On Tuesday 30 June 2015 22:20:12 David Wright wrote:
> Quoting Lisi Reisz (lisi.reisz@gmail.com):
> > On Tuesday 30 June 2015 21:42:16 David Wright wrote:
> > > Quoting Lisi Reisz (lisi.reisz@gmail.com):
> > > > On Monday 29 June 2015 02:28:20 Richard Owlett wrote:
> > > > > Dan Hitt wrote:
> > > > > > Hi,
> > > > > >
> > > > > > Could somebody please point me to a sound waveform viewer?
> > > > > >
> > > > > > I'm aware of audacity, which is of course a very fine piece of
> > > > > > software.  But its function is more to edit than just to view. 
> > > > > > So, e.g., if you open a sound file, then it wants to create a
> > > > > > project, and when you want to exit you have to tell it not to
> > > > > > save the project that it created.
> > > > > >
> > > > > > I would like to just have something that shows the waveform.
> > > > > >
> > > > > > Ideally it would do other tasks connected with viewing, such as
> > > > > > being able to zoom to the sample level, give actual data readouts
> > > > > > [sample value, time, etc], and play nice with other software.  So
> > > > > > it would be nice, e.g., if you could pop it open at the command
> > > > > > line and maybe even have it scroll to some interesting point. 

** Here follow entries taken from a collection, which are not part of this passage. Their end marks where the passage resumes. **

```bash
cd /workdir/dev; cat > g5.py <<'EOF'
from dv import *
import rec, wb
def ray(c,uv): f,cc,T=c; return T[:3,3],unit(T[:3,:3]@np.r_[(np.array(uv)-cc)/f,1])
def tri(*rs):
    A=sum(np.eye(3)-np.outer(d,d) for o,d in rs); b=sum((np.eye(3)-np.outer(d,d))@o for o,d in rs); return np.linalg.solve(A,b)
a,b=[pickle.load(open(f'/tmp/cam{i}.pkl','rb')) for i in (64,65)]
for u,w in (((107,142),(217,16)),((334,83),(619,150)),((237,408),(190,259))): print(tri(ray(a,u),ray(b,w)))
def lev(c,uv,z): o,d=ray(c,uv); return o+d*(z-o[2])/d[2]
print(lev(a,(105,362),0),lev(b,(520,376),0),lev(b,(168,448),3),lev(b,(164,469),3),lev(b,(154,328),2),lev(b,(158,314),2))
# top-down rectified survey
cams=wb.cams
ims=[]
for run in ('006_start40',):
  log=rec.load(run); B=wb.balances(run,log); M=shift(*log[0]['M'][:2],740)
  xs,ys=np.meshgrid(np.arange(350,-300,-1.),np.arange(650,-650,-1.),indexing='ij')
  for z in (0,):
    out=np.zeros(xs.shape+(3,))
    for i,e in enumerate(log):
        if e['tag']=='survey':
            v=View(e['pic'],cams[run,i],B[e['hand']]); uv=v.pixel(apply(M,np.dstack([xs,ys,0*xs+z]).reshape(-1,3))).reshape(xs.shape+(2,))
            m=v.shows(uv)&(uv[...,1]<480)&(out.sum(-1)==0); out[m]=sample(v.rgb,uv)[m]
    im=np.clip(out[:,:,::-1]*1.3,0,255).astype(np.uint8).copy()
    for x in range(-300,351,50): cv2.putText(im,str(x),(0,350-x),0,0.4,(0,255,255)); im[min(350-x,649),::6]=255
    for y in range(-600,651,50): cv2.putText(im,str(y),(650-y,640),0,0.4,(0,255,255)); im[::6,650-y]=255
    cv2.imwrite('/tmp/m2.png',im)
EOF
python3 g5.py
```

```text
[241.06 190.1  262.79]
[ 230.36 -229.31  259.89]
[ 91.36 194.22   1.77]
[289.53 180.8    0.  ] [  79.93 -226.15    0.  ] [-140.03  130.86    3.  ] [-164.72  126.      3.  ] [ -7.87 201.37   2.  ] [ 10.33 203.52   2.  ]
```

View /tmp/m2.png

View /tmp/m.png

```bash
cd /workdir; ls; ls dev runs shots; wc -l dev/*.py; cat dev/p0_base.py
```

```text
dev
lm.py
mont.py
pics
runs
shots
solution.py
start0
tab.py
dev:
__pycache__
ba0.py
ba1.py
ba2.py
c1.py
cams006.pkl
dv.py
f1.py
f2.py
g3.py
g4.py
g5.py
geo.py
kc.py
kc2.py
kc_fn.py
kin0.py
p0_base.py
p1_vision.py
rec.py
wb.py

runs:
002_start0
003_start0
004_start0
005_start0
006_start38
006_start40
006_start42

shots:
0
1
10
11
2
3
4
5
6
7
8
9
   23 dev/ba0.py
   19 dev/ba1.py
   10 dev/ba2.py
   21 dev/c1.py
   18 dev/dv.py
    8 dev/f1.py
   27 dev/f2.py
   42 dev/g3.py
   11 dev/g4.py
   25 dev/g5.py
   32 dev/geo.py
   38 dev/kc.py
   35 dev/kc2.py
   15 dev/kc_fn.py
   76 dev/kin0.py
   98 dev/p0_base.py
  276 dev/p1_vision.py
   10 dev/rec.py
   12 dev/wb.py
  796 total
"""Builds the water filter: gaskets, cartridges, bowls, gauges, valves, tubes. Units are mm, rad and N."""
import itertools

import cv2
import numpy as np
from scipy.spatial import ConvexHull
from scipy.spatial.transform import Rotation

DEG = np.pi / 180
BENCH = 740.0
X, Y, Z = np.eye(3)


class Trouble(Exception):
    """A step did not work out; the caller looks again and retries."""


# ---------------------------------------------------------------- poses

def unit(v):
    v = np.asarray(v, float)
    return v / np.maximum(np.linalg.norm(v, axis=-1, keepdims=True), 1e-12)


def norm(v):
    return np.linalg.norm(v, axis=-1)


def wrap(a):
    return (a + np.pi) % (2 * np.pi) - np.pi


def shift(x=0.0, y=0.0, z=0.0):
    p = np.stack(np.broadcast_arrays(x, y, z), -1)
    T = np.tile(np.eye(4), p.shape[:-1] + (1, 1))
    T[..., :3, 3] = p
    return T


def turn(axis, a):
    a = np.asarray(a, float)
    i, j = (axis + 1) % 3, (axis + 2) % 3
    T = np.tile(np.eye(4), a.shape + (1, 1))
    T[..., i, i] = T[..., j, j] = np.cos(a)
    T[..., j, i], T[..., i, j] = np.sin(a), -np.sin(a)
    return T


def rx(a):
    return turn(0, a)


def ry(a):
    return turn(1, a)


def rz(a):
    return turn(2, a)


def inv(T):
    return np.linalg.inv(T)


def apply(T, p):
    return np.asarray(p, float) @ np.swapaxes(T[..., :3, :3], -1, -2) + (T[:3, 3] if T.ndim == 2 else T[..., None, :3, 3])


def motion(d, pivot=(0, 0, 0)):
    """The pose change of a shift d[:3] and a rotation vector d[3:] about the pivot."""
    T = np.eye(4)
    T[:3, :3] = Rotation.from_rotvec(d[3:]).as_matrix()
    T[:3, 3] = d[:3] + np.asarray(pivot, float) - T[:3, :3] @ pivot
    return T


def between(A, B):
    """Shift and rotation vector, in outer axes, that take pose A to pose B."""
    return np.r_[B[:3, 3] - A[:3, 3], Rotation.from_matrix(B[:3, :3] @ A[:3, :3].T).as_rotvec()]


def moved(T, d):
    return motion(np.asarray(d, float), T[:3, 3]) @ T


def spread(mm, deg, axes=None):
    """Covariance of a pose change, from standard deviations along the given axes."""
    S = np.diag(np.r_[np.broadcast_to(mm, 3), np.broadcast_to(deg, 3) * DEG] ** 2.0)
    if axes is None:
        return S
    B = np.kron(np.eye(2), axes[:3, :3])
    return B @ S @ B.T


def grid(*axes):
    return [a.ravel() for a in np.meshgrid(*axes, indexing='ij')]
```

> > > > > > (It would also be nice if it could play the wave form, but if it
> > > > > > can't that's no deal breaker.)
> > > > > >
> > > > > > My vague recollection is that there used to be more than a dozen
> > > > > > such viewers, but i can't seem to track any down now.
> > > > > >
> > > > > > TIA for any leads!
> > > > > >
> > > > > > dan
> > > > >
> > > > > Unlikely what you were recalling but I would recommend
> > > > > investigating scilab, scioslab, and gnuplot
> > > > >
> > > > > They are EXPLICITLY tools rather than SOLUTIONS.
> > > >
> > > > And there are the answer to the question how?  He explicitly wanted a
> > > > SOUND waveform viewer, with playing the sound a bonus.  I know Maths
> > > > and sound are linked, but this seems going a bit far.
> > >
> > > Well, it's in the list at
> > > https://wiki.ubuntu.com/Waveform_Viewers-Plotting_Large_Analog_Data
> > > which might be worth perusing (third hit when googling   interactive
> > > waveform plotting   )
> >
> > From there:
> > -----------------------------
> > A situation often occurs, where the user ends up with some sort of a
> > large dataset that needs to be visualised and analysed. Examples of this
> > include: [snip]
> > data from statistical or mathematical analysis (using, say, R or scilab);
> > --------------------------------------
> > That is  not sound.
> >
> > Lisi
> > PS though the page does indeed also include sound wave plotters.
>
> Scilab appears in section 2 as a generator of large datasets. Many
> authors of such a page wouldn't have bothered with section 2 at all,
> but happily this author generated a batch of data to test the software
> listed in section 3 (making it easier to try out other ideas we might
> have).
>
> Were one to play the waveform generated, it might not be very
> pleasant. It looks to me vaguely like someone trying to tune a
> superhet radio while simultaneously turning up the volume to annoy
> the neighbours.
>
> The meat of the page is section 3 which contains, amongst the
> competition, scilab.
>
> Scilab was a legitimate suggestion given that the OP wasn't very
> specific about the problem area. For example, what is an "interesting
> point"? However, a deal breaker might be the reviewer's inability to
> perform synchronous zooms on multichannel data in scilab.
 "Sound" seems to me to be pretty specific.